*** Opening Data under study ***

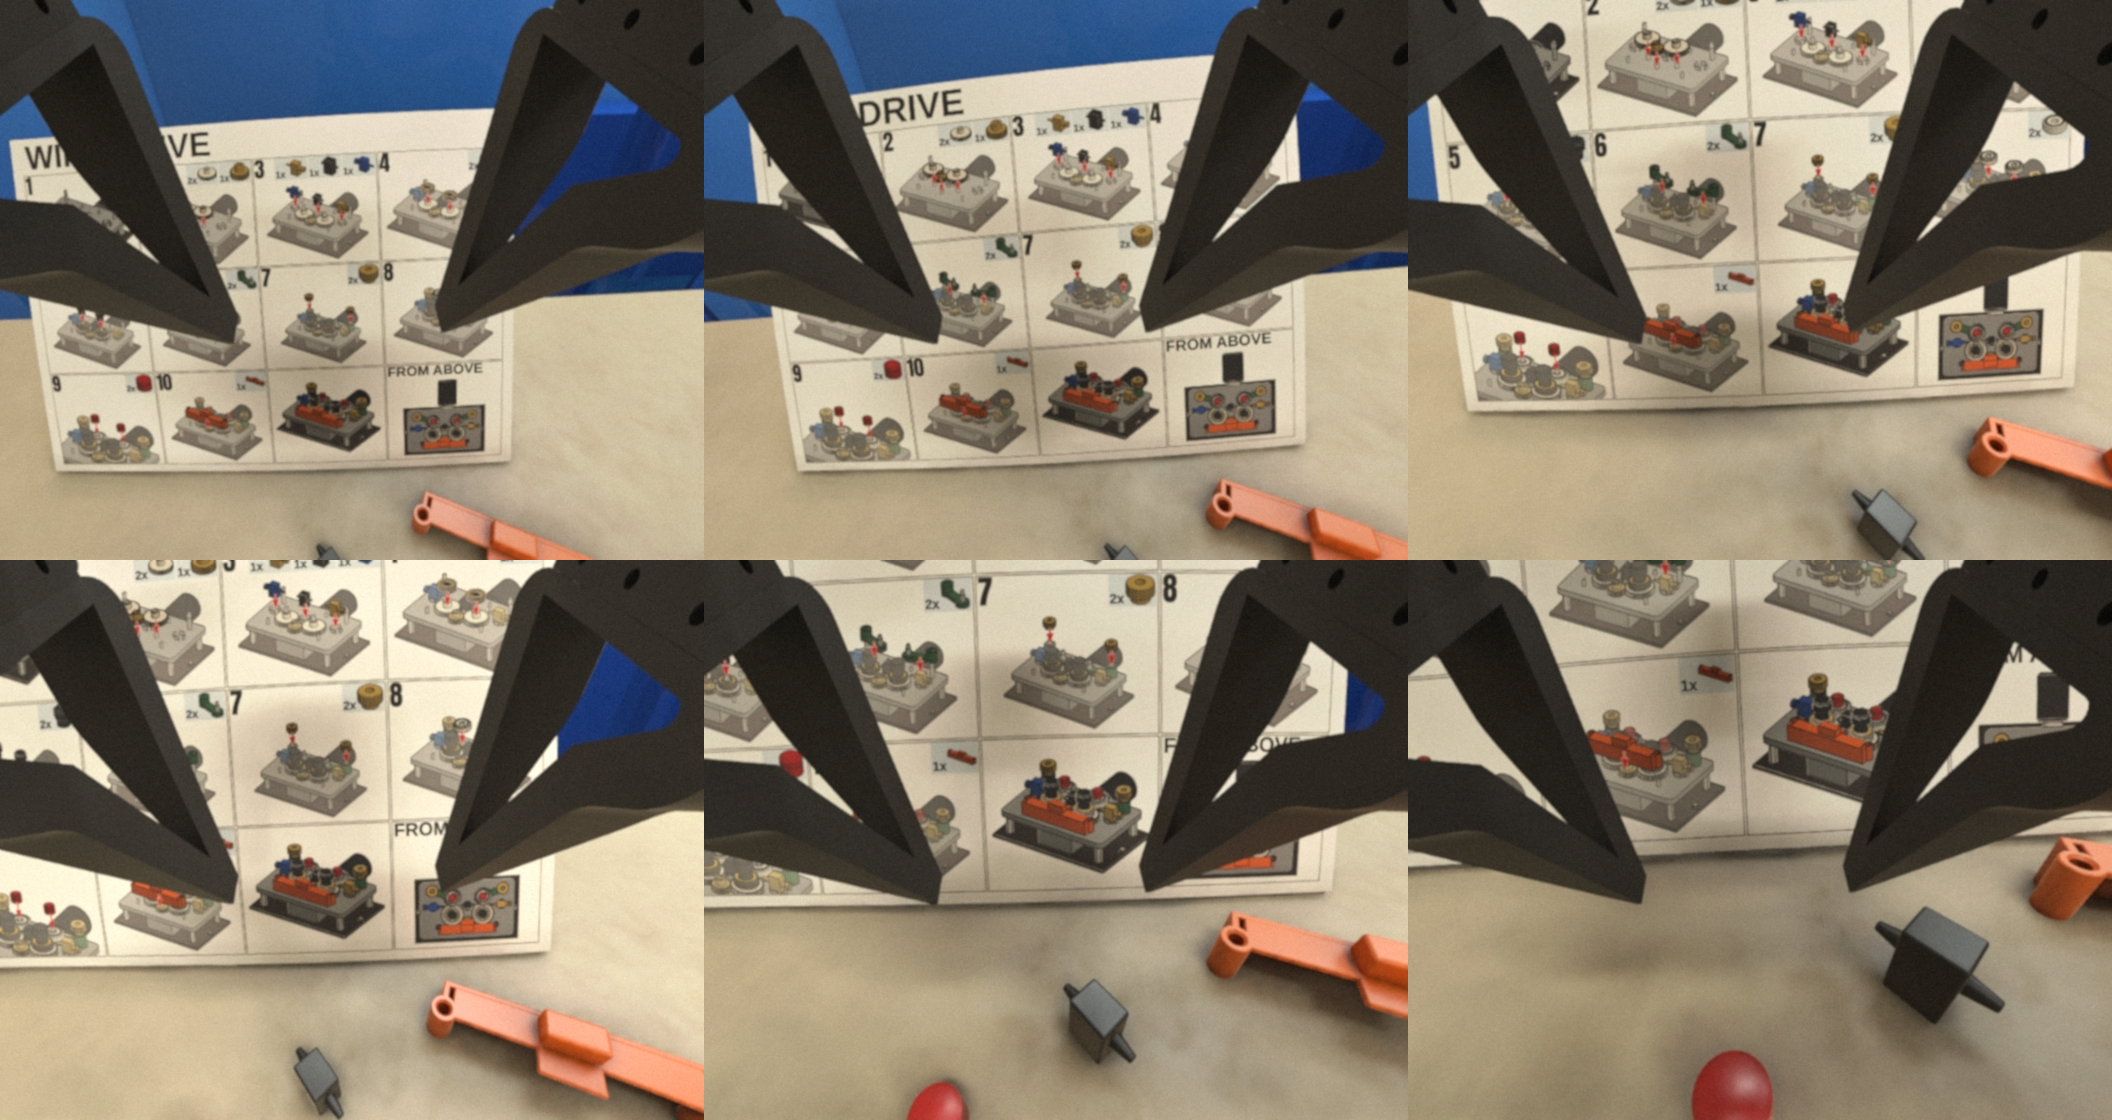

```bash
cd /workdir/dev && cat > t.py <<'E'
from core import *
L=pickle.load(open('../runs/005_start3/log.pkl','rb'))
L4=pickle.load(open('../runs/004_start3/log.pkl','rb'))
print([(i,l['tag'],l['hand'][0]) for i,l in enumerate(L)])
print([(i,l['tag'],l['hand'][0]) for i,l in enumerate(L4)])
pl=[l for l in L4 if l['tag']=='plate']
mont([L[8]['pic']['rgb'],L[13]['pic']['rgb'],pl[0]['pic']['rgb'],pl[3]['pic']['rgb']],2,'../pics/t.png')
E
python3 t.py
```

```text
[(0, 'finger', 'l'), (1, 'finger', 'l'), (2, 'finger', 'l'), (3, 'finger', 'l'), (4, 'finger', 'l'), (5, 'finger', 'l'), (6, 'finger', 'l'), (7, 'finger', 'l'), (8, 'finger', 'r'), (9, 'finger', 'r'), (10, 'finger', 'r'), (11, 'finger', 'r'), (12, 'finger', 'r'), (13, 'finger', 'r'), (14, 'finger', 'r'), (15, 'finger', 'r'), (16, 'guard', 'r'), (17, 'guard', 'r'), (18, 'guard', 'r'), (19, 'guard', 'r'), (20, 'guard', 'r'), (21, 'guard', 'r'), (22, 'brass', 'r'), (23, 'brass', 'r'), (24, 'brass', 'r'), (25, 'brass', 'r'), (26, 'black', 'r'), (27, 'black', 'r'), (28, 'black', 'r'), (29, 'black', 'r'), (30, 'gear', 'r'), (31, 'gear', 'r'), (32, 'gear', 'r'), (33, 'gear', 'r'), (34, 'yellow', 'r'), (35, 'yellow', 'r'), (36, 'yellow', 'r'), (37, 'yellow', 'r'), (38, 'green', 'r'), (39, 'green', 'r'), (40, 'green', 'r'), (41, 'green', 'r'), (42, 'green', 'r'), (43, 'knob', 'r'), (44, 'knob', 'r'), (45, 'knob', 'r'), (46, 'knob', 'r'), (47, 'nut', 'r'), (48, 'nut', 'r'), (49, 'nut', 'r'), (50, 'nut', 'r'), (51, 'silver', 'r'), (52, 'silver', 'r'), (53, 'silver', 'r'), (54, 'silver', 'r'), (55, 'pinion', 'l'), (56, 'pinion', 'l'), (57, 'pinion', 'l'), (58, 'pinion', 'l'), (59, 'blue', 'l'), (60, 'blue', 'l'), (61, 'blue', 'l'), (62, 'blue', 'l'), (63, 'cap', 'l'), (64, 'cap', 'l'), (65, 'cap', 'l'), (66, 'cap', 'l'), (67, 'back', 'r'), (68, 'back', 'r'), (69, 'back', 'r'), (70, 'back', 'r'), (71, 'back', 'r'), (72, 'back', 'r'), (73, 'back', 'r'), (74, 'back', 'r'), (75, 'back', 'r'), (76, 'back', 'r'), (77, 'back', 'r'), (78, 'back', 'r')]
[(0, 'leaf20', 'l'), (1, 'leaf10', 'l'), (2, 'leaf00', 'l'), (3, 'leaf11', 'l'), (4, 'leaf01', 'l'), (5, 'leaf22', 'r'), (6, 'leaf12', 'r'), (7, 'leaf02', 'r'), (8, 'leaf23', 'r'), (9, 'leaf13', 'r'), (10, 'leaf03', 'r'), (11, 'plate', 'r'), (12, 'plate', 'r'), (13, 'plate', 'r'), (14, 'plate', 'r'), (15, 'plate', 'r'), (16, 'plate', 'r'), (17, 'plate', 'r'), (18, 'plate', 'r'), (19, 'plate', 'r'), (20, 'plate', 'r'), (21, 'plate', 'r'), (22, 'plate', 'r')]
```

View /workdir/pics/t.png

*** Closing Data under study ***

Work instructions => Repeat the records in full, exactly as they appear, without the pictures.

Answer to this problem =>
```bash
cd /workdir/dev && cat > t.py <<'E'
from core import *
L=pickle.load(open('../runs/005_start3/log.pkl','rb'))
L4=pickle.load(open('../runs/004_start3/log.pkl','rb'))
print([(i,l['tag'],l['hand'][0]) for i,l in enumerate(L)])
print([(i,l['tag'],l['hand'][0]) for i,l in enumerate(L4)])
pl=[l for l in L4 if l['tag']=='plate']
mont([L[8]['pic']['rgb'],L[13]['pic']['rgb'],pl[0]['pic']['rgb'],pl[3]['pic']['rgb']],2,'../pics/t.png')
E
python3 t.py
```

```text
[(0, 'finger', 'l'), (1, 'finger', 'l'), (2, 'finger', 'l'), (3, 'finger', 'l'), (4, 'finger', 'l'), (5, 'finger', 'l'), (6, 'finger', 'l'), (7, 'finger', 'l'), (8, 'finger', 'r'), (9, 'finger', 'r'), (10, 'finger', 'r'), (11, 'finger', 'r'), (12, 'finger', 'r'), (13, 'finger', 'r'), (14, 'finger', 'r'), (15, 'finger', 'r'), (16, 'guard', 'r'), (17, 'guard', 'r'), (18, 'guard', 'r'), (19, 'guard', 'r'), (20, 'guard', 'r'), (21, 'guard', 'r'), (22, 'brass', 'r'), (23, 'brass', 'r'), (24, 'brass', 'r'), (25, 'brass', 'r'), (26, 'black', 'r'), (27, 'black', 'r'), (28, 'black', 'r'), (29, 'black', 'r'), (30, 'gear', 'r'), (31, 'gear', 'r'), (32, 'gear', 'r'), (33, 'gear', 'r'), (34, 'yellow', 'r'), (35, 'yellow', 'r'), (36, 'yellow', 'r'), (37, 'yellow', 'r'), (38, 'green', 'r'), (39, 'green', 'r'), (40, 'green', 'r'), (41, 'green', 'r'), (42, 'green', 'r'), (43, 'knob', 'r'), (44, 'knob', 'r'), (45, 'knob', 'r'), (46, 'knob', 'r'), (47, 'nut', 'r'), (48, 'nut', 'r'), (49, 'nut', 'r'), (50, 'nut', 'r'), (51, 'silver', 'r'), (52, 'silver', 'r'), (53, 'silver', 'r'), (54, 'silver', 'r'), (55, 'pinion', 'l'), (56, 'pinion', 'l'), (57, 'pinion', 'l'), (58, 'pinion', 'l'), (59, 'blue', 'l'), (60, 'blue', 'l'), (61, 'blue', 'l'), (62, 'blue', 'l'), (63, 'cap', 'l'), (64, 'cap', 'l'), (65, 'cap', 'l'), (66, 'cap', 'l'), (67, 'back', 'r'), (68, 'back', 'r'), (69, 'back', 'r'), (70, 'back', 'r'), (71, 'back', 'r'), (72, 'back', 'r'), (73, 'back', 'r'), (74, 'back', 'r'), (75, 'back', 'r'), (76, 'back', 'r'), (77, 'back', 'r'), (78, 'back', 'r')]
[(0, 'leaf20', 'l'), (1, 'leaf10', 'l'), (2, 'leaf00', 'l'), (3, 'leaf11', 'l'), (4, 'leaf01', 'l'), (5, 'leaf22', 'r'), (6, 'leaf12', 'r'), (7, 'leaf02', 'r'), (8, 'leaf23', 'r'), (9, 'leaf13', 'r'), (10, 'leaf03', 'r'), (11, 'plate', 'r'), (12, 'plate', 'r'), (13, 'plate', 'r'), (14, 'plate', 'r'), (15, 'plate', 'r'), (16, 'plate', 'r'), (17, 'plate', 'r'), (18, 'plate', 'r'), (19, 'plate', 'r'), (20, 'plate', 'r'), (21, 'plate', 'r'), (22, 'plate', 'r')]
```

View /workdir/pics/t.png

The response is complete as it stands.